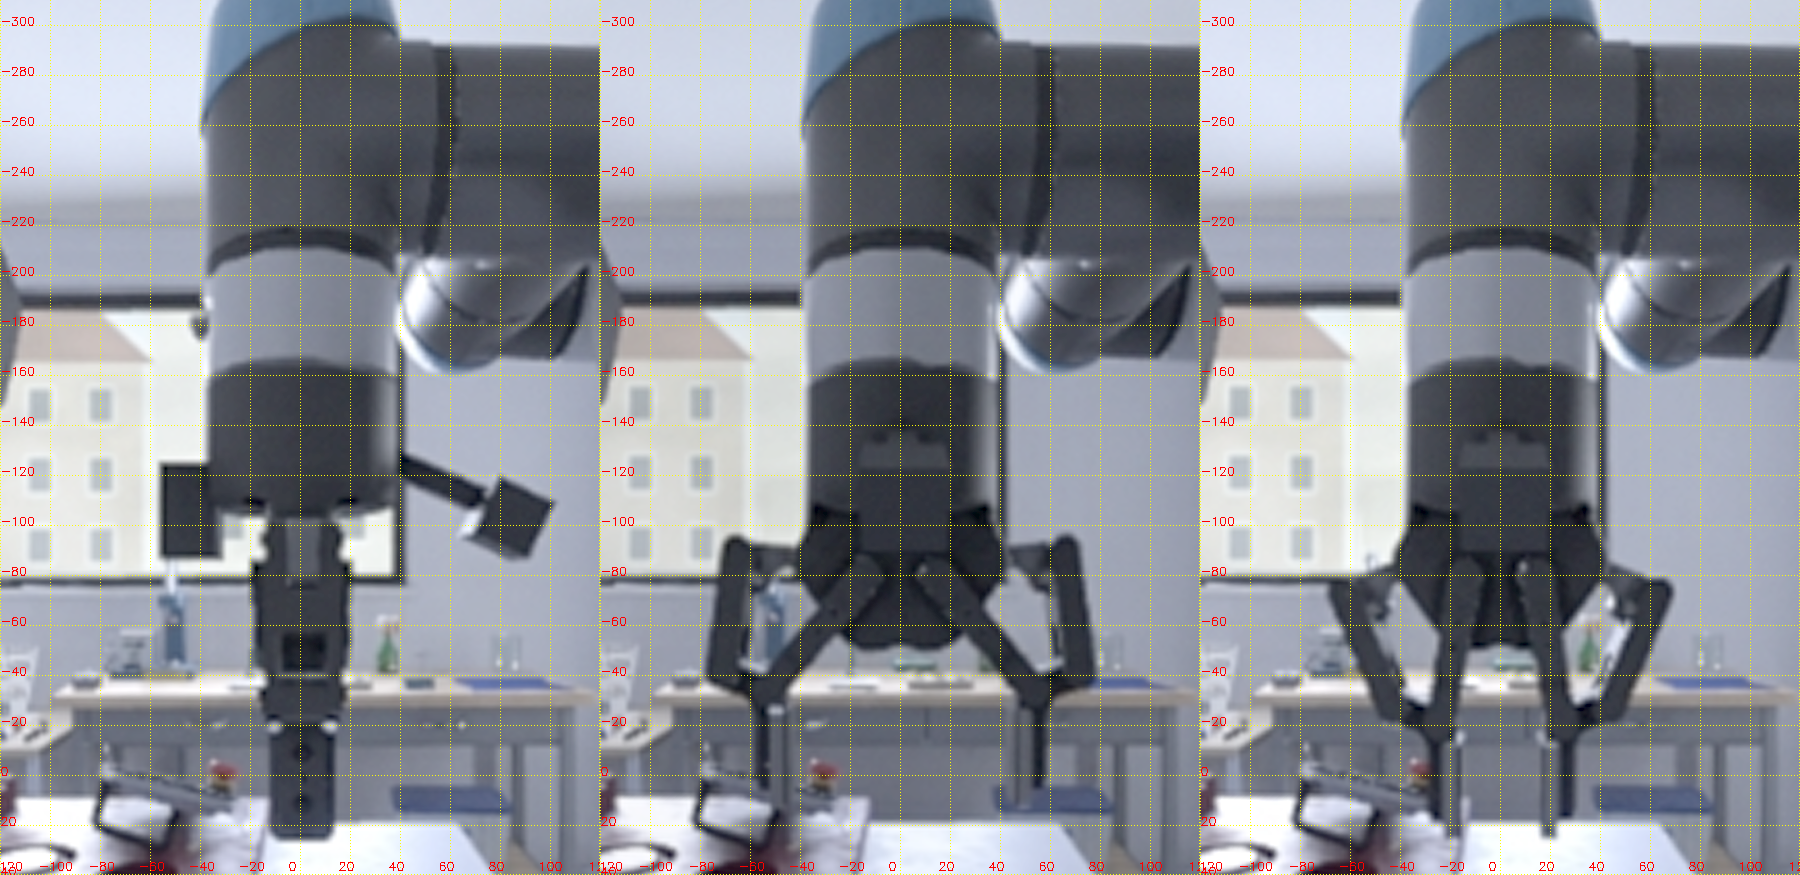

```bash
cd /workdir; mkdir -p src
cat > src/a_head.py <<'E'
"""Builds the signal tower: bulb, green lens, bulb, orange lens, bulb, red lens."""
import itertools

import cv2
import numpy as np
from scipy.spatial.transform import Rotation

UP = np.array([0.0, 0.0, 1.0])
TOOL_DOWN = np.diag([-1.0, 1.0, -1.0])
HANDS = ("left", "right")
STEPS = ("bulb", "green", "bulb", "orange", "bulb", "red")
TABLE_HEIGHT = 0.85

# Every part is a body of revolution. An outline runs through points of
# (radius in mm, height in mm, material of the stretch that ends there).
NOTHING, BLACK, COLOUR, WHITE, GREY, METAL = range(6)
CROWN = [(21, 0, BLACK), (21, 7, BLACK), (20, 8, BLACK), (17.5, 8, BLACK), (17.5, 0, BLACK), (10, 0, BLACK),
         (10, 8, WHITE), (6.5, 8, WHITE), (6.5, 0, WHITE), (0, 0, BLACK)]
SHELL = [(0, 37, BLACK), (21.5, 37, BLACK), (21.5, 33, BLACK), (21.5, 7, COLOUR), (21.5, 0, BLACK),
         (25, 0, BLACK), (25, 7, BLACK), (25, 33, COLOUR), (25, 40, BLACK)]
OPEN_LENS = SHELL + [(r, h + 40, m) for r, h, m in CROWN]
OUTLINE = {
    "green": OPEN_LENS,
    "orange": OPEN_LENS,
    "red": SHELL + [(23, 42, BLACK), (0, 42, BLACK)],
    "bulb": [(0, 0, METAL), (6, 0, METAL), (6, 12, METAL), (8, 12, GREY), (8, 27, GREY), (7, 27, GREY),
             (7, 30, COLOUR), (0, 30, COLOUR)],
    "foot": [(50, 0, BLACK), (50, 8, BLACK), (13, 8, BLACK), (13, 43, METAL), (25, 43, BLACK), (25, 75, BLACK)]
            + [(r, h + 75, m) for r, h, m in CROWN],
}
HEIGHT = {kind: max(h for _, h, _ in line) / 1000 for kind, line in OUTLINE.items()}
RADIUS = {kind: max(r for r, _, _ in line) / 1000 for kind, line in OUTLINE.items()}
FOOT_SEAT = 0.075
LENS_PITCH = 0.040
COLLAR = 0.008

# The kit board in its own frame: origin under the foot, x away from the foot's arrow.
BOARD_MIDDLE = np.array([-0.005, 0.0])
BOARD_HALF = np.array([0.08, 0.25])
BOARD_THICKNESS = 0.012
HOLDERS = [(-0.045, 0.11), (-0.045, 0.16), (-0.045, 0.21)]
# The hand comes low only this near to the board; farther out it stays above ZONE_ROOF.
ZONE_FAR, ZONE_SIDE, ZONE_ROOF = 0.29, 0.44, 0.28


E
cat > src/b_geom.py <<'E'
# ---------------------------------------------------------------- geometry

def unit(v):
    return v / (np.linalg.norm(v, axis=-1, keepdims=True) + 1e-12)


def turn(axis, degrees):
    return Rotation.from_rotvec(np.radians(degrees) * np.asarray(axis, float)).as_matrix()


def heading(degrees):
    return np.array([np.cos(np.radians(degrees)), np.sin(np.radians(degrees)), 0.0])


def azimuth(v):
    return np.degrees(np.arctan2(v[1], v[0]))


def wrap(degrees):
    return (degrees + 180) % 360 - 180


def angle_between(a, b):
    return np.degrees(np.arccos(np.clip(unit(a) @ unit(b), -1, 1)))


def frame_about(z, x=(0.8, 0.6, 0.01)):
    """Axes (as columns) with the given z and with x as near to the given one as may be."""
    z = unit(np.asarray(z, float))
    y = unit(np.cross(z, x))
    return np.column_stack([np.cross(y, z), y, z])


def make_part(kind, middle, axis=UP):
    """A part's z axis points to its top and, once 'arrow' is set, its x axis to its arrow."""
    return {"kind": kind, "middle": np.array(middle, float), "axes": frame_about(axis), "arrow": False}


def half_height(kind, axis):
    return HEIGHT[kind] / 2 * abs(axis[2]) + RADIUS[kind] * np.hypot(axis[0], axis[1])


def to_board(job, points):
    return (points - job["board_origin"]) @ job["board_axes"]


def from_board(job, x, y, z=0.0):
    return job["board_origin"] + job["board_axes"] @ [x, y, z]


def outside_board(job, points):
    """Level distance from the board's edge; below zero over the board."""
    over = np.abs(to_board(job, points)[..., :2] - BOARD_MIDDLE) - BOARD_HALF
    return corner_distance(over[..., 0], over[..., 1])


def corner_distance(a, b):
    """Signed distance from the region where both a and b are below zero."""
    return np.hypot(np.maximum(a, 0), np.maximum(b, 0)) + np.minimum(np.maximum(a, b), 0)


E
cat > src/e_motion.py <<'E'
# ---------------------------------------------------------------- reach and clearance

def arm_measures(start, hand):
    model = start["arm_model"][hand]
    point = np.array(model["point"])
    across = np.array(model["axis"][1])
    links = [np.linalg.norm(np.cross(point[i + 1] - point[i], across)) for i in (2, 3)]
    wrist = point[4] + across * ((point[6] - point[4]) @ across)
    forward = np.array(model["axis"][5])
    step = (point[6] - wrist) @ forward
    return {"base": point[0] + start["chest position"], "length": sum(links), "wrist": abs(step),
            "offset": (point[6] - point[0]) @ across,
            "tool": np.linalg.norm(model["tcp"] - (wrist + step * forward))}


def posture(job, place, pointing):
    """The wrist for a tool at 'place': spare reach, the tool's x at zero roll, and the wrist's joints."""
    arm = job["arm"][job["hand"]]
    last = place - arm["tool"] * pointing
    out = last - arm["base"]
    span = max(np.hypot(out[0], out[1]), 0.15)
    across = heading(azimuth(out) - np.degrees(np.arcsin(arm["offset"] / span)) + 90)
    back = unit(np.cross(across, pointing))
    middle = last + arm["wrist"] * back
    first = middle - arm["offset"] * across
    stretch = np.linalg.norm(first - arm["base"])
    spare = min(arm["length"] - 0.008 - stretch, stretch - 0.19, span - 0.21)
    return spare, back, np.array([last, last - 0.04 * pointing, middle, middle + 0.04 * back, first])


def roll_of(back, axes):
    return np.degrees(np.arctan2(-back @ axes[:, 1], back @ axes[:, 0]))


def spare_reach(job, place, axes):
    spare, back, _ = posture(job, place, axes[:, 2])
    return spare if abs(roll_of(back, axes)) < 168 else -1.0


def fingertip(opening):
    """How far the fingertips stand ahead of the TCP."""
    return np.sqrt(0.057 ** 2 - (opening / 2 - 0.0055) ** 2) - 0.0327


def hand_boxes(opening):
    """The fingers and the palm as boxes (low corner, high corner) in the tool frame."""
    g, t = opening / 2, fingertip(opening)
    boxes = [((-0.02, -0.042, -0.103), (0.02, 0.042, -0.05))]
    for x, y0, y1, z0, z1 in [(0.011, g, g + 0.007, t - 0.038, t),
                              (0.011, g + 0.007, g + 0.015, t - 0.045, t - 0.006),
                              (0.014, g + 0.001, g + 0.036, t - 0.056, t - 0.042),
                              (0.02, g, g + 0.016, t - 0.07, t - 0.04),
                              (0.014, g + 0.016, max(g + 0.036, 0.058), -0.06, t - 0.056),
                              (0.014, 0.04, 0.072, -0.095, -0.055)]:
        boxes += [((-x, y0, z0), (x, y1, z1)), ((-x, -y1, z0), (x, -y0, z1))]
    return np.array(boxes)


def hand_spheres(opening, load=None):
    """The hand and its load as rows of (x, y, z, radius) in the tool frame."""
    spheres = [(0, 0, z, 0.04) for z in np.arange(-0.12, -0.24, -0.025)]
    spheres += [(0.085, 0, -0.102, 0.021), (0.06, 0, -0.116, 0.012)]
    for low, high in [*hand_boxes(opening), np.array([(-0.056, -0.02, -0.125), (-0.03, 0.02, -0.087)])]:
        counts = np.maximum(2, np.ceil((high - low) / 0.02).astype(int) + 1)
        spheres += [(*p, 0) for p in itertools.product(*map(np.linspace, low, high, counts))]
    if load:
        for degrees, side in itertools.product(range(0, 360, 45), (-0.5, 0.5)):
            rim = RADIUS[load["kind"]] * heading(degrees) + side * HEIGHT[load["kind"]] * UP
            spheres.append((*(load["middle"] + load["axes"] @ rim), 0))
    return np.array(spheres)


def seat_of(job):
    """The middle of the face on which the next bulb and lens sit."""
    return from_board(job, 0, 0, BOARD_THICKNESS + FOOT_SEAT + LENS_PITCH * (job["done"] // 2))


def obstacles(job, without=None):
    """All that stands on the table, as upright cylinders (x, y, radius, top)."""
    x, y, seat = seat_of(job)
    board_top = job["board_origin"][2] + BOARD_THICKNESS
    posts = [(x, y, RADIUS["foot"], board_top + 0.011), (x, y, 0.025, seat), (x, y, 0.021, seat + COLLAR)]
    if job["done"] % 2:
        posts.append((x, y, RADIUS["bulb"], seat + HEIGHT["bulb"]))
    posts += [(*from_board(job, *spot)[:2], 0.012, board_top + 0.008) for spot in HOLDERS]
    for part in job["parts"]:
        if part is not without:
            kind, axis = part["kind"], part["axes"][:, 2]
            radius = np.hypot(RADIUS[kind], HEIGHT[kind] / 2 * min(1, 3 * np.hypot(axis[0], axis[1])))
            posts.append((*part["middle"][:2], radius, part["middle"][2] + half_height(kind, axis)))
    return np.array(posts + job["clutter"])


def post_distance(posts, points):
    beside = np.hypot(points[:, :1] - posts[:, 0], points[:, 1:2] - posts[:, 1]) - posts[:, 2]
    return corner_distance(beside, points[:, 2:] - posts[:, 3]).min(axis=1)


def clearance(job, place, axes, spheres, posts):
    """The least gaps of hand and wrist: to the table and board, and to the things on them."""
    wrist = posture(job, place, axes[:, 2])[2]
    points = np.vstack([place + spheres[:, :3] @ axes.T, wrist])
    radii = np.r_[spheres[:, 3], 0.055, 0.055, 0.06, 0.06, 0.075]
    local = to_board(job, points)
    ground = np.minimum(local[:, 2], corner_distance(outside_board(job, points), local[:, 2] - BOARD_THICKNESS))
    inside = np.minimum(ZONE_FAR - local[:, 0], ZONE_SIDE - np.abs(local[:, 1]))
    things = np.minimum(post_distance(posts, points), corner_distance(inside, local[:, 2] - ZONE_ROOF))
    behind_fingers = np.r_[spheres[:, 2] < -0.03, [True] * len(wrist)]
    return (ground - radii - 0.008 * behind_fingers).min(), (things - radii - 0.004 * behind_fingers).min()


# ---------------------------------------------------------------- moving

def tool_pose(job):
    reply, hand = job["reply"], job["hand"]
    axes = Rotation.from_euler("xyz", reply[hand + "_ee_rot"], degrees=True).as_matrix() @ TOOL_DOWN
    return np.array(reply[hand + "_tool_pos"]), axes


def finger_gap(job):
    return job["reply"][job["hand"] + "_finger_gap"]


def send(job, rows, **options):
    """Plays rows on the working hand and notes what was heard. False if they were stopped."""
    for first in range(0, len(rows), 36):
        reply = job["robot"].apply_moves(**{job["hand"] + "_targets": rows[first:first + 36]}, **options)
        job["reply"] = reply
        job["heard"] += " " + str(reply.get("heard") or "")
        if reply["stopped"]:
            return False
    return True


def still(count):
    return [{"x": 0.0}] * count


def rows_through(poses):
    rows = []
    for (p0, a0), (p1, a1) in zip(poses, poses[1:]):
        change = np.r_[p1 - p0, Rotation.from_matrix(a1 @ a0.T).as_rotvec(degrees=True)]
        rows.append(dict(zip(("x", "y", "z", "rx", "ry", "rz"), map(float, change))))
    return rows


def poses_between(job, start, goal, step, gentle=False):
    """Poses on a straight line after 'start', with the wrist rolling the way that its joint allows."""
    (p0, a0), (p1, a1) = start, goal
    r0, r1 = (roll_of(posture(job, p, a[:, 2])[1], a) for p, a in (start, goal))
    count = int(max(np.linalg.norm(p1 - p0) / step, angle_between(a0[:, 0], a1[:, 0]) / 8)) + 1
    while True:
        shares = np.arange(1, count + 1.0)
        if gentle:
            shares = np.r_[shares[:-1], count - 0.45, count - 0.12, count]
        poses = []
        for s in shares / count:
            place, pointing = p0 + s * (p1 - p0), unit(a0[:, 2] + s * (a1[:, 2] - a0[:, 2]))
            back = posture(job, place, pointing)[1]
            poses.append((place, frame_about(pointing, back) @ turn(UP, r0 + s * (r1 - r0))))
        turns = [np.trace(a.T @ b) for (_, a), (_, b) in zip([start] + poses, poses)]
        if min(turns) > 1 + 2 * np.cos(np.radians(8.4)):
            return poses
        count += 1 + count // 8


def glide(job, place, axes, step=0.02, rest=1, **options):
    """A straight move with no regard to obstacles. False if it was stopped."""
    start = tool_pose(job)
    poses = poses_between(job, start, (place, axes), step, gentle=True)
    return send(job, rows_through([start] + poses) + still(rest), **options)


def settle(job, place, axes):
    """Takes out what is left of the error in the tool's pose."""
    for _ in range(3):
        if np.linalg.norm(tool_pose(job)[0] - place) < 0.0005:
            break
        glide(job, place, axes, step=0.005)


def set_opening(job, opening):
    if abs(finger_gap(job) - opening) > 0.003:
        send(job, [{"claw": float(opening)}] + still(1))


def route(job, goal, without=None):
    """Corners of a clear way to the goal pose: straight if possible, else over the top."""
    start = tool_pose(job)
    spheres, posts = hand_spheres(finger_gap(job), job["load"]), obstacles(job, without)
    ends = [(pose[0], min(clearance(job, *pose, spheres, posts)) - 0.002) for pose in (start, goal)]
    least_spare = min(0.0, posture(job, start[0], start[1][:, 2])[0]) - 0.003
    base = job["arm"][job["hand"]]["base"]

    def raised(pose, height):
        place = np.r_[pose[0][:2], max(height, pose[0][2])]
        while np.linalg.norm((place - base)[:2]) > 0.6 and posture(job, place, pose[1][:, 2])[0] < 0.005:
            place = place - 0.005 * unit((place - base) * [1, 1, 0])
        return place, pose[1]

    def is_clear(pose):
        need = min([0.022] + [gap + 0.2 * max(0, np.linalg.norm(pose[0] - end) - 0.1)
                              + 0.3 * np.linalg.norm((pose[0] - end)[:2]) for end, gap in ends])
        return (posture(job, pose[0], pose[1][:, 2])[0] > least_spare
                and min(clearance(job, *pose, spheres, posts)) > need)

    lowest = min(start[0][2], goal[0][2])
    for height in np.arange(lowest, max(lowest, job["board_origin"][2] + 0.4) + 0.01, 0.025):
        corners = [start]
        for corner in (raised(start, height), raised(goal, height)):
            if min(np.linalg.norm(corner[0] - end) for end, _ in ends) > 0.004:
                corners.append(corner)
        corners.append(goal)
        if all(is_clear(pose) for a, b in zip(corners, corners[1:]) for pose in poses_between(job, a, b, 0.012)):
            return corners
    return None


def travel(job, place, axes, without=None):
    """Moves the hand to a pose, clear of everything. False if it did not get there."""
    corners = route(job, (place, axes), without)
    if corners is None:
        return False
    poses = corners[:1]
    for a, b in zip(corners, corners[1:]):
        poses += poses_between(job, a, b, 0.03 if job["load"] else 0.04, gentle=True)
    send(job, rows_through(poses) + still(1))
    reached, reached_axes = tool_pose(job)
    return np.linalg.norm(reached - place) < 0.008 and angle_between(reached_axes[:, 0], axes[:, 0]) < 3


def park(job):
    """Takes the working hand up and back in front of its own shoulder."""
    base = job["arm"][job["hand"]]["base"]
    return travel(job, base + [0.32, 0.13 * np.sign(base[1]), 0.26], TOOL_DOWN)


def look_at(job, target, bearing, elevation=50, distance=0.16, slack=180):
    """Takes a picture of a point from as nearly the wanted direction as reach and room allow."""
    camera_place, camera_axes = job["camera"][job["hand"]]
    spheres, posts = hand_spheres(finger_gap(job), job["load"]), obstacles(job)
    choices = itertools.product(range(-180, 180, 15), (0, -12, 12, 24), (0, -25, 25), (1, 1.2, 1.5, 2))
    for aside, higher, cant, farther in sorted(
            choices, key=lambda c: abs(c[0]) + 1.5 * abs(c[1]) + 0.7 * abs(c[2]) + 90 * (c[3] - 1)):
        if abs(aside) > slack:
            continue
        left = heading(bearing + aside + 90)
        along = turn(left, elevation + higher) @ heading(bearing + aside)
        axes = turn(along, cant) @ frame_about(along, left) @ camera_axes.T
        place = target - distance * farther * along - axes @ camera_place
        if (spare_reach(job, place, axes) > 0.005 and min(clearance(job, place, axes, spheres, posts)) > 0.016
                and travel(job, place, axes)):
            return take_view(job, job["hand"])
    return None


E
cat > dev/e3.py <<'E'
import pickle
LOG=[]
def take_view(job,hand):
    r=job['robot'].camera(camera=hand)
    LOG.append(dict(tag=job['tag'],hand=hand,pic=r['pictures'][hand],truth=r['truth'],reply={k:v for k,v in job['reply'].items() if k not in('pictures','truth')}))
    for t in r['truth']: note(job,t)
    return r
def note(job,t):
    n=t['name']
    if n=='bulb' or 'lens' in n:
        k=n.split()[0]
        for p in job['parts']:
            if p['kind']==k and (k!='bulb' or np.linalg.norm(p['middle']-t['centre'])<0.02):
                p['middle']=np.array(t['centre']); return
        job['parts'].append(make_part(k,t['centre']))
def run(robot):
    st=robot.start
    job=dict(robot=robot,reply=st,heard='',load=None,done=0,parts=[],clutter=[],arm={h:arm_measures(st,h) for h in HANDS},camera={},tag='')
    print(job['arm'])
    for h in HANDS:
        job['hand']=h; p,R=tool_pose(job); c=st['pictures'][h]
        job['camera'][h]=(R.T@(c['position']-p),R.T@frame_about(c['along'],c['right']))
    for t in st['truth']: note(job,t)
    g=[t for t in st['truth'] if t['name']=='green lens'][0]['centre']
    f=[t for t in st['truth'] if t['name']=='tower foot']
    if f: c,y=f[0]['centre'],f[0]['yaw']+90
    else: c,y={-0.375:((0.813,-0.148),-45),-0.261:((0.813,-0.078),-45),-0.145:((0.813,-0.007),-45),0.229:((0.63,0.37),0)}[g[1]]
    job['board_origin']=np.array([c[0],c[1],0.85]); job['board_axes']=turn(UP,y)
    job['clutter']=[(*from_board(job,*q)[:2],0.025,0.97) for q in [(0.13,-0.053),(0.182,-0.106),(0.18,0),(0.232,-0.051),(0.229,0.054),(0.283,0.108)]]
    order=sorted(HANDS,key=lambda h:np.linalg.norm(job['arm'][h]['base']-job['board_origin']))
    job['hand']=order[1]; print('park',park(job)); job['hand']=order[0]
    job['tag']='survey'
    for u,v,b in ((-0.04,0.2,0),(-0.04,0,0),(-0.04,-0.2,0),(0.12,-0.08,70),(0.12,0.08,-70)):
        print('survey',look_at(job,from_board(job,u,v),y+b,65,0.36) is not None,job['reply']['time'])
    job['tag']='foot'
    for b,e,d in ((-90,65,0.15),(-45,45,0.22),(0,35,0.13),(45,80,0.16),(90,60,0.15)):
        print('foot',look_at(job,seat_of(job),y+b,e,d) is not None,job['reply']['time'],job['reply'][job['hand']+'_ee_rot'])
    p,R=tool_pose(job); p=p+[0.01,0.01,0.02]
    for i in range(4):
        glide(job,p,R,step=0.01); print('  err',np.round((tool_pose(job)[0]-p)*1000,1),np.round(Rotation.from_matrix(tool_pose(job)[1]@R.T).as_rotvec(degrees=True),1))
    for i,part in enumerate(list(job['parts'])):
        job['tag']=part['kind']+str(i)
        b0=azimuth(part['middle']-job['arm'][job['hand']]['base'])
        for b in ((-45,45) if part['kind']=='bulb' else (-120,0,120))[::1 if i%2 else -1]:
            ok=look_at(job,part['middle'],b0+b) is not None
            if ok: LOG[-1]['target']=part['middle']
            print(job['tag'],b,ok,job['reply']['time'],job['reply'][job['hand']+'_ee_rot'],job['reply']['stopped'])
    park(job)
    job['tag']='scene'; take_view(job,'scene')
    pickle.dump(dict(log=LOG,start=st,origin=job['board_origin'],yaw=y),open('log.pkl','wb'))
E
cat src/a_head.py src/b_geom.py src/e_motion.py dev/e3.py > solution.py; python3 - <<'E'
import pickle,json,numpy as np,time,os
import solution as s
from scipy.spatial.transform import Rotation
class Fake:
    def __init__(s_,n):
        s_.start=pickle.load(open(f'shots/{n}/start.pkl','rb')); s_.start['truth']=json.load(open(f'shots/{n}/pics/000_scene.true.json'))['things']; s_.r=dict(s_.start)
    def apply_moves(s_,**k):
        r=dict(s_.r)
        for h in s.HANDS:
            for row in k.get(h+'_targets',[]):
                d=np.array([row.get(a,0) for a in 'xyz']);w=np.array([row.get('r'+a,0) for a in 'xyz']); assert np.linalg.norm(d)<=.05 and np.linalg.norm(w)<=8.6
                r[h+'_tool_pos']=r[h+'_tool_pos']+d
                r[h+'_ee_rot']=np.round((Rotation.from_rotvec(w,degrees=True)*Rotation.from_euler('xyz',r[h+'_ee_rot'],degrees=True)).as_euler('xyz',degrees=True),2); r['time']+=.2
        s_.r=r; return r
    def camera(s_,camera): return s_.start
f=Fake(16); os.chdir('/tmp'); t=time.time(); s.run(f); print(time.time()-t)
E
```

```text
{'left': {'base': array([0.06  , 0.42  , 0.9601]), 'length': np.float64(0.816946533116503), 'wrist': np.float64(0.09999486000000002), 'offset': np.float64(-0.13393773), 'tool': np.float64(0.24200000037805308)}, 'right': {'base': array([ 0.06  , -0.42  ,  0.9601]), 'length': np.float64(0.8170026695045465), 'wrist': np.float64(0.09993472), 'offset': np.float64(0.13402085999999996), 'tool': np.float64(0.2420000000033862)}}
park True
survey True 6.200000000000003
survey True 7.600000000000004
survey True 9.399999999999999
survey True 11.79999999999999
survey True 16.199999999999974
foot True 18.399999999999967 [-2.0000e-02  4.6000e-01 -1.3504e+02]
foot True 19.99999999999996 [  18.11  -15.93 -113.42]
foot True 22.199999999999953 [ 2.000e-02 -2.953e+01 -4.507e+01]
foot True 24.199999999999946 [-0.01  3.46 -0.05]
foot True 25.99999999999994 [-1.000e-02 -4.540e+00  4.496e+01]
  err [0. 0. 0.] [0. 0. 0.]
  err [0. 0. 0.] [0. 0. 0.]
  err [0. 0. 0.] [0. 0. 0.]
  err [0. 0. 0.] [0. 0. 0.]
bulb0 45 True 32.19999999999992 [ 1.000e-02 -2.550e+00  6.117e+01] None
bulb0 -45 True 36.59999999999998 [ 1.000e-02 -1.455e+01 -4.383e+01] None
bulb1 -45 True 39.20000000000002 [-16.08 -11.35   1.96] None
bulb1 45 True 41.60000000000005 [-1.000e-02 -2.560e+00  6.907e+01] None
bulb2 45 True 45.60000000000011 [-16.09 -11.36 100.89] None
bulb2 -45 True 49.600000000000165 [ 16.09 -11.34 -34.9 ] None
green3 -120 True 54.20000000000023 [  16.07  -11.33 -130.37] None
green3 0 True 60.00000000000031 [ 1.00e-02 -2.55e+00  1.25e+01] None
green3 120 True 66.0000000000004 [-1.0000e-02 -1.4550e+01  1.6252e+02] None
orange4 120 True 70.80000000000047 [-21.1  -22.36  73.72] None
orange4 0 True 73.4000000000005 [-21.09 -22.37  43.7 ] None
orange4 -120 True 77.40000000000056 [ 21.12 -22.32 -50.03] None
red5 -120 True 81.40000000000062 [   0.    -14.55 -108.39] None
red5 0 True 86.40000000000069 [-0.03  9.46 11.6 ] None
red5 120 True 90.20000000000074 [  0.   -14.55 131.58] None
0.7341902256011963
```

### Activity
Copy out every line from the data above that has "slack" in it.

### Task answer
def look_at(job, target, bearing, elevation=50, distance=0.16, slack=180):
        if abs(aside) > slack:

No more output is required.